When Orsus Xelent’s stock surged in the fall of that year — on a wave of publicity about big phone orders that never materialized — whoever held those shares might have been able to sell them for $20 million or more.

A Sharesleuth investigation found similar discrepancies in the reported share ownership of six other Chinese companies that a low-profile promoter named S. Paul Kelley helped to bring public in the United States between 2005 and 2009.

Our analysis of SEC filings found that tens of millions of shares allocated to the chief executives of the shell companies used in those mergers essentially disappeared – sold or transferred to other parties with little or no disclosure. Under U.S. securities laws, anyone owning 5 percent or more of a company’s stock must report significant changes in their holdings within 10 days of the transaction.
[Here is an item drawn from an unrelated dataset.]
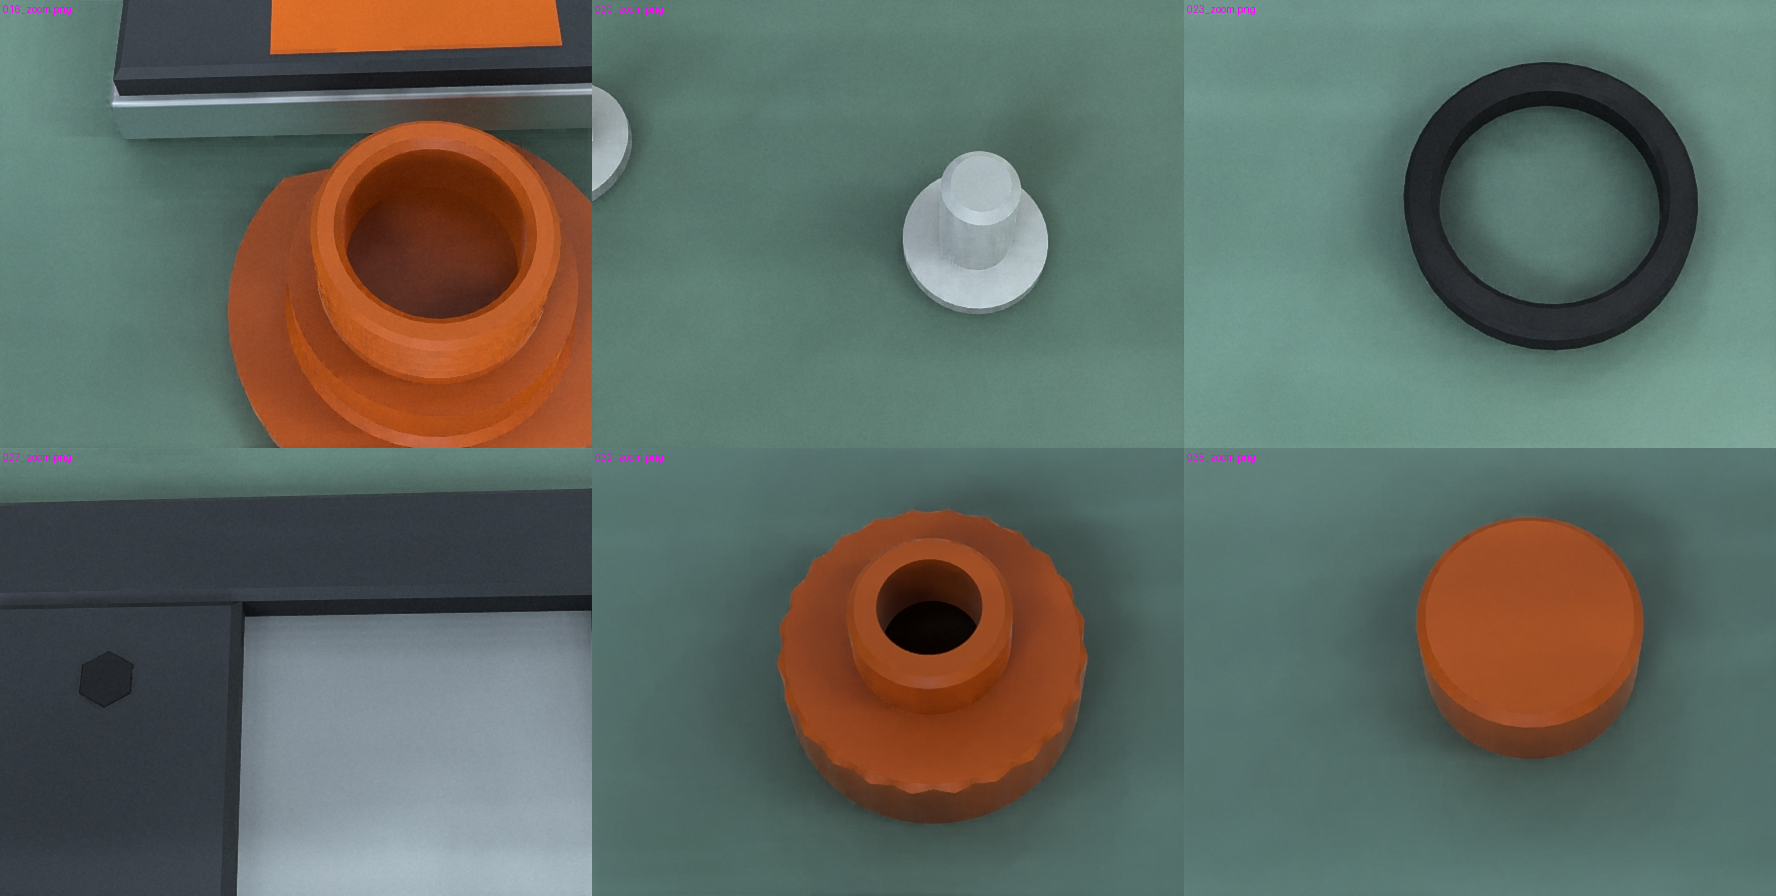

Based on share prices and trading volumes, we calculated that the people who wound up with the missing shares in the other six Chinese companies might have sold them for upwards of $50 million.

That total includes:

  • Shares of New Oriental Energy & Chemical Corp. (Formerly Nasdq: NOEC; now Pink Sheets: NOEC) that could have been sold for $8 million when that company’s stock price and trading volume were at their highest levels.
  • Shares of Kandi Technologies Corp. (Nasdaq: KNDI ) that could have been sold for $12 million to $18 million.
  • Shares of China Infrastructure Investment Corp. (Formerly Nasdaq: CIIC; now Pink Sheets: CIIC) that might have brought $20 million or more, depending on when and how they were sold.

Our analysis of SEC filings found that the people behind the shell companies used in the mergers used stock splits and other maneuvers to put millions of additional shares into the hands of unknown parties.

We believe the recipients of those shares could have sold them for a further $80 million.

In other words, the architects of the reverse mergers and their associates might have reaped $150 million from the deals — and possibly much more.

It appears that the SEC employees who review proxy filings and other submissions for compliance with disclosure rules did not notice the discrepancies in the reported share ownership at Orsus Xelent, Kandi and the other Chinese companies.